My cover for Not His Kiss To Take is now finished!  Thank you to the very talented Angela Waters for making my ideas a reality.

And the story is almost ready too, editing is all done.  Now just have to sort out the Smashwords Style Guide and it will be ready for uploading, hopefully by mid-December at the latest (depends on the stresses of the Evil Day Job).  

Will post links as soon as it's up and downloadable.

Thursday, 27 September 2012

Not His Kiss to Take

I'm currently editing (almost done!) my upcoming FREE read, Not His Kiss to Take.  Not quite sure how I'll make it available (Smashwords, most likely, and Amazon), but will post particulars when I have it ready to go (I now estimate end of November, 2012).

Find out what happens a bossy, junkie, has-been doctor with questionable ethics meets his match in a stubborn twenty-something bundle of curiosity with a bit of a temper.

Dr. Evan Harrison has become a recluse, a prisoner inside his own house, felled in his prime by a migraine headache without end.  All he'd ever wanted was to be a doctor, and now he's nothing - until chance delivers a beaten and battered Jamie into his care.  Fourteen years his junior, gorgeous, mouthy, stubborn and...completely and unquestionably straight.  Maybe.  Or maybe not...

Jamie doesn't know what the hell hit him (other than there were three of them), and that he's broken and in pain and he doesn't know the identity of the kind stranger with the cold stethoscope, warm eyes and voice of an angel looking after him.  And he sure as hell doesn't know why he finds him sexy...or likes his bossiness.

Not His Kiss to Take is a contemporary m/m short novel containing light medical kink/fetish aspects, light BDSM elements (bondage, spanking, breath-play), lots of swear words, wishes for kisses and the use of medical gloves in a manner probably not intended by the manufacturer.  Heat level:  HOT!  Possibility of smoke, flames and dangerous backdrafts.  But you knew I don't do sweet, right?

And that lovely snowscape?  Spokane, in winter - one of my favorite cities and the setting for Not His Kiss to Take.


Friday, 27 April 2012

Some great m/m book series

I love a good book series.  The world is already built in my imagination and the characters are already beloved, so when I can pick up a new book and carry on where the story left off, it's pure heaven.  Sometimes a series can go on a bit too long, true, but for the most part, I'm always looking forward to the next one.  And I sincerely hate having to wait for that next one to get written!

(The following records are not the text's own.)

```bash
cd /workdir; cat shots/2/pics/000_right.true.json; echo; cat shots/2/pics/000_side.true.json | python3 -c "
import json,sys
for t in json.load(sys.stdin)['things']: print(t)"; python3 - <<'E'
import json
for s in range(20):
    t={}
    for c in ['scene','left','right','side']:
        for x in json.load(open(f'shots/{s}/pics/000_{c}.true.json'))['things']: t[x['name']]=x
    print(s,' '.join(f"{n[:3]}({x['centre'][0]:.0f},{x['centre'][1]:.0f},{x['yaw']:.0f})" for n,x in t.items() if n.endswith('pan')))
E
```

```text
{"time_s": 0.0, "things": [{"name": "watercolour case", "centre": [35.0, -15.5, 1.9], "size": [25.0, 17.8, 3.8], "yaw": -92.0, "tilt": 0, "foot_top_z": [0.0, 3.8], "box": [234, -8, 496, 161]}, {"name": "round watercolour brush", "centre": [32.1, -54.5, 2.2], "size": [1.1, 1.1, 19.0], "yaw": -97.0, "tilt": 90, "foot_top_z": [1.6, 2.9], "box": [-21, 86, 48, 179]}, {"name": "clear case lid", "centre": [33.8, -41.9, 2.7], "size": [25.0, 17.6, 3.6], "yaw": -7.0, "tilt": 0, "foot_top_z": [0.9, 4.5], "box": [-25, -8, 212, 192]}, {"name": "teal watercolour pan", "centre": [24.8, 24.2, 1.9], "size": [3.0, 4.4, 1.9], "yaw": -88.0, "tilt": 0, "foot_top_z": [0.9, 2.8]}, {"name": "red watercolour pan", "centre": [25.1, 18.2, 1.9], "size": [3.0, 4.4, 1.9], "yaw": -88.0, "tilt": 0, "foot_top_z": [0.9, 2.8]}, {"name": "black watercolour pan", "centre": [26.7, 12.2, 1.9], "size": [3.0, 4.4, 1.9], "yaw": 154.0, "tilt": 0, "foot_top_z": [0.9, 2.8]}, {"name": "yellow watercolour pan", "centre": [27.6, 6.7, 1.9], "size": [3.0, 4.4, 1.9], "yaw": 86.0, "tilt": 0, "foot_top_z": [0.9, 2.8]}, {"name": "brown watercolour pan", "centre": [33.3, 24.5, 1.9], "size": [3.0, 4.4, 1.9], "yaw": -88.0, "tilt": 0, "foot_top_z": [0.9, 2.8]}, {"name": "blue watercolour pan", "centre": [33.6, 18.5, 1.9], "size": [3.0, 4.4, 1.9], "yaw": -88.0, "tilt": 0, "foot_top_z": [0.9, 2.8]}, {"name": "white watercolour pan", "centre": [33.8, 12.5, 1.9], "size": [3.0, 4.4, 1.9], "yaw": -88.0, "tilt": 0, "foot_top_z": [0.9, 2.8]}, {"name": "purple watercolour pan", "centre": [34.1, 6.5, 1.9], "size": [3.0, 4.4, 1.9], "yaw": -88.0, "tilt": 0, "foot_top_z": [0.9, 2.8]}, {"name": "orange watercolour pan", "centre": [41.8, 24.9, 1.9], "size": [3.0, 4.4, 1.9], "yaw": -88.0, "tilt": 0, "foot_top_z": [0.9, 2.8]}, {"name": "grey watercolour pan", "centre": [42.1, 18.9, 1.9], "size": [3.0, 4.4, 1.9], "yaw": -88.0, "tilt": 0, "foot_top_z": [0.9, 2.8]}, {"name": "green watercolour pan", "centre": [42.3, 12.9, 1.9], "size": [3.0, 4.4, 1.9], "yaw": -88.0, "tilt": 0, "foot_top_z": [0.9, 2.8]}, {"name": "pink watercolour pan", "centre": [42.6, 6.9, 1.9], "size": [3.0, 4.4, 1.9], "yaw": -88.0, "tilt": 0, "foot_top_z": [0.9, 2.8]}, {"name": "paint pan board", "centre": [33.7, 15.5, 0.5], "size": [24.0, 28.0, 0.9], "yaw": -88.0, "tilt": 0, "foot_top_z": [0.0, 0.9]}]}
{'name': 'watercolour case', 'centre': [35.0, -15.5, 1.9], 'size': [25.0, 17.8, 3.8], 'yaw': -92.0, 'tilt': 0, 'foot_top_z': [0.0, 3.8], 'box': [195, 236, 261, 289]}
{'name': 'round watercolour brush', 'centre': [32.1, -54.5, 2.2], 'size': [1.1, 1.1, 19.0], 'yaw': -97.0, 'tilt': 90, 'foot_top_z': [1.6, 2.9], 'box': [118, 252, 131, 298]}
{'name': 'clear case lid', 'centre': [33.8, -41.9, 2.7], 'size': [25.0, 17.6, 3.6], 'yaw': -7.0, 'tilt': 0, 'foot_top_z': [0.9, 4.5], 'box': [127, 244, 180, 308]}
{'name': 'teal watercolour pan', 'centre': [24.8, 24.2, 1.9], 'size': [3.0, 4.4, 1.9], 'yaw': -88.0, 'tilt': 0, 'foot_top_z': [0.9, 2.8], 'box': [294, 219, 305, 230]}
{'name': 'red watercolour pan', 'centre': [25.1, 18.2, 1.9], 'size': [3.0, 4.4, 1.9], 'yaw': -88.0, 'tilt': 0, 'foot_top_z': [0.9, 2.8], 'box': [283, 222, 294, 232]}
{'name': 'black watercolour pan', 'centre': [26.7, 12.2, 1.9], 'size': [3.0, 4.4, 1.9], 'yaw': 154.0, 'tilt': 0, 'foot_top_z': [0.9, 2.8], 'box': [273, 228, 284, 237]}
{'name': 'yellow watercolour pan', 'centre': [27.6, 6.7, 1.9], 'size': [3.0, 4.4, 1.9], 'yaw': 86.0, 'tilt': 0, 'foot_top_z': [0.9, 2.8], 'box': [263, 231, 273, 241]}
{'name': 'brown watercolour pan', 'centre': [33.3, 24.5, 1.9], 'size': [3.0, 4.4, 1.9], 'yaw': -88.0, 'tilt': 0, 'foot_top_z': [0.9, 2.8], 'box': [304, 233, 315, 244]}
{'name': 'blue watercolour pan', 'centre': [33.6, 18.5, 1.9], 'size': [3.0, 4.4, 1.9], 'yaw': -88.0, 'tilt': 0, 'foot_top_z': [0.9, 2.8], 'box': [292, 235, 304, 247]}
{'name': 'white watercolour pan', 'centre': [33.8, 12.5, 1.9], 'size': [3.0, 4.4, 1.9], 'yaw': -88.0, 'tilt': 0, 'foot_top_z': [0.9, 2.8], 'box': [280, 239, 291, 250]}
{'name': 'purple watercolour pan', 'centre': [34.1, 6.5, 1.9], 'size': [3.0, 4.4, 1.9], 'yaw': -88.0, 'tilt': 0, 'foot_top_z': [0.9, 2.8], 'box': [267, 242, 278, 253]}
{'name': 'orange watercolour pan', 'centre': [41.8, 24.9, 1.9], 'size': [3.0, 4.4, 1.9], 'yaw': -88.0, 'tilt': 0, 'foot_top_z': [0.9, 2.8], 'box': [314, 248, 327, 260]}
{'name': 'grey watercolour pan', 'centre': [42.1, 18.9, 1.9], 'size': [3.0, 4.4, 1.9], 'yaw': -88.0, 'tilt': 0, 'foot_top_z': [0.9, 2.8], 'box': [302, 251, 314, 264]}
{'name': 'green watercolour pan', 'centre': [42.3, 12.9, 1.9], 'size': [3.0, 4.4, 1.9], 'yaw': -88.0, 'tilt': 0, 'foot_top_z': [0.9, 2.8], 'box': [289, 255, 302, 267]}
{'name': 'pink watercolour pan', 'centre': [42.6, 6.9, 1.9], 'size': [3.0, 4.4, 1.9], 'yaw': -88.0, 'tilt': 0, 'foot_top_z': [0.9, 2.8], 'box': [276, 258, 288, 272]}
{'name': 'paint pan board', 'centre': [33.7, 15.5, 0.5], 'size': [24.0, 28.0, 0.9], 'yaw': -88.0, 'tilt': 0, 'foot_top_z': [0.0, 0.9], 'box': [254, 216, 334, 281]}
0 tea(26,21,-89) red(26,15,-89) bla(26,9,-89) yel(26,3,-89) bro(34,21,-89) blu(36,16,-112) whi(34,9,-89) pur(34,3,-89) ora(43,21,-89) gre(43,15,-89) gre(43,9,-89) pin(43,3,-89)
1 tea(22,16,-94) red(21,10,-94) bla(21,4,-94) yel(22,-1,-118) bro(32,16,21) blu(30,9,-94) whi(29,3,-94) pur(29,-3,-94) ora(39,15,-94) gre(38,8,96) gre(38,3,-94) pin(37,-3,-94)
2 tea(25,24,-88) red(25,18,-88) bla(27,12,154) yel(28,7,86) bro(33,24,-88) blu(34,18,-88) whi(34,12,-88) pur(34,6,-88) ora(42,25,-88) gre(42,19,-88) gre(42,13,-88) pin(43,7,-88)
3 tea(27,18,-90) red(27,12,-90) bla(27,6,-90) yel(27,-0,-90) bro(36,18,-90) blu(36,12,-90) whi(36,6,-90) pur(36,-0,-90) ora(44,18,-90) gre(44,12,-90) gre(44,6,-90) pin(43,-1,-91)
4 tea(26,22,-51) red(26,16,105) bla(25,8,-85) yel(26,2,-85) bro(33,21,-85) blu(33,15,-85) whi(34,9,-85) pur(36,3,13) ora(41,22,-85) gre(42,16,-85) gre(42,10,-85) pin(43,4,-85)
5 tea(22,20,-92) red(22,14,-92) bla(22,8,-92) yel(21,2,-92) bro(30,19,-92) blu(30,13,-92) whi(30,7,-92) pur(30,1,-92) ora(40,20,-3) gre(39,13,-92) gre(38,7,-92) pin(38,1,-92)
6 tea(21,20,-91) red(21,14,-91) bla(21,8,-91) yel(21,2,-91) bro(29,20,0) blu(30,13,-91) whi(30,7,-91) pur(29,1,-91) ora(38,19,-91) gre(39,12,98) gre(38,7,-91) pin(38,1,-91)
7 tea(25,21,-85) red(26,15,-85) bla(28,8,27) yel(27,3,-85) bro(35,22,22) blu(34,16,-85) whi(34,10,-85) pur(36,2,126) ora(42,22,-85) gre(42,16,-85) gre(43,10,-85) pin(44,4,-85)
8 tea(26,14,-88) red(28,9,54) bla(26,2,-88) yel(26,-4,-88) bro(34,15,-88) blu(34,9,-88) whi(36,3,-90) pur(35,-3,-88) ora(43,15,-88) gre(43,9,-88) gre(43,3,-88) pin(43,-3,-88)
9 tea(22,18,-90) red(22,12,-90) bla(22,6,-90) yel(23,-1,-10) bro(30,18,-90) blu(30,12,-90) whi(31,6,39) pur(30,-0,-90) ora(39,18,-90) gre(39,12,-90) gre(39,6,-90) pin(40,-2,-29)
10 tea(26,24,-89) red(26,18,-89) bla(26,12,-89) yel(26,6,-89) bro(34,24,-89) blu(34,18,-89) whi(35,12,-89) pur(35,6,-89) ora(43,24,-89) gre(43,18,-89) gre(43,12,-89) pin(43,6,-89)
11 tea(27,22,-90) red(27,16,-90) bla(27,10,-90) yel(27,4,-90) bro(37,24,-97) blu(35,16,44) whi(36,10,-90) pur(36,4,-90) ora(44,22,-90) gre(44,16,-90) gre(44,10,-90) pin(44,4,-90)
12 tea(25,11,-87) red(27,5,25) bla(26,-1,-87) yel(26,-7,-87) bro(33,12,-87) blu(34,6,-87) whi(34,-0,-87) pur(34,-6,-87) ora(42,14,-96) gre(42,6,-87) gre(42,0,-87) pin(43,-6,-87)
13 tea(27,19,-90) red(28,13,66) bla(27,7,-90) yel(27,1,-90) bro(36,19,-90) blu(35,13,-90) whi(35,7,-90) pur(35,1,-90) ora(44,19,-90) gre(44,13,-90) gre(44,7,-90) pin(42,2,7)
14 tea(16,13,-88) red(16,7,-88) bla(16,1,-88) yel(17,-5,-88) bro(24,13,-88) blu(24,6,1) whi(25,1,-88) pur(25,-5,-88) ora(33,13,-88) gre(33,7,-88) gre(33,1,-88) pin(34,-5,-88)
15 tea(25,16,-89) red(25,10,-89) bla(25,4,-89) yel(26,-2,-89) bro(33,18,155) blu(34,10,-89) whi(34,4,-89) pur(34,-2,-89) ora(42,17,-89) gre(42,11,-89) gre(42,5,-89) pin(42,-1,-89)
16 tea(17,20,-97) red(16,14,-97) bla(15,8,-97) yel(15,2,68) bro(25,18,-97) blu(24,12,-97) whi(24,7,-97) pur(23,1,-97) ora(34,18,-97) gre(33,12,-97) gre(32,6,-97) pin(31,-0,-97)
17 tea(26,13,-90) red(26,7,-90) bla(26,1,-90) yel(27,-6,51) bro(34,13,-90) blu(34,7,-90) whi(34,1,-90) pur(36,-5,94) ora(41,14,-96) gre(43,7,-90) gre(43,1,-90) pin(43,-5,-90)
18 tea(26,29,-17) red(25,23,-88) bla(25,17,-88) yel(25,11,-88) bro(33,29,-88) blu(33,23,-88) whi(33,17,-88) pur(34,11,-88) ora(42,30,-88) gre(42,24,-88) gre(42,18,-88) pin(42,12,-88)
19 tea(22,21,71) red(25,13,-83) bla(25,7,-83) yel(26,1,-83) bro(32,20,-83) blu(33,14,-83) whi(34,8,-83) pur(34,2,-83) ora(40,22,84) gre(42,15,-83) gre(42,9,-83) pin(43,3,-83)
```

When I started reading m/m books, I was delightfully surprised to find so many great series, and I don't mean great for just that genre, but fantastic overall.  So here's some series I've really enjoyed, although this is certainly not all of them (and best of all, some of these authors have more than one great series):

By Josh Lanyon (the Adrien English Mysteries):

Fatal Shadows   A Dangerous Thing (Adrien E...   The Hell You Say (Adrien En...   Death of a Pirate King (Adr...   The Dark Tide

Excellent mysteries, great writing and at one point in the series, I have to say I have never hated a ficitional character as much as I did Jake Riordan.  I could've thrown my Kindle.

By Abigail Roux and Madeleine Urban (the Cut & Run series, with more to come):

Cut & Run (Cut & Run #1)   Sticks & Stones (Cut & Run,...   Fish & Chips (Cut & Run, #3)   Divide & Conquer (Cut & Run...   Armed & Dangerous (Cut & Ru...

Loved both main characters, even when they sometimes hate each other.

By Jordan Castillo Price (the Psycop series, with, hopefully, more to come):

Among the Living (PsyCop, #1)   Criss Cross (PsyCop, #2)   Body and Soul (PsyCop, #3)  Secrets (PsyCop, #4)   Camp Hell (PsyCop, #5)   GhosTV (PsyCop, #6)

I love the main character Vic and his warped sense of humor.  I also love paranormal, so this was a great series for me.

By Mary Calmes (the Warder series):

His Hearth (Warder #1)   Tooth & Nail (Warder #2)   Heart in Hand (Warder #3)   Sinnerman (Warder #4)   Nexus (Warder #5)   Cherish Your Name (Warder, #6)

Paranormal, with each book focusing on different, but related characters.  Novellas.  Sinnerman was my favorite.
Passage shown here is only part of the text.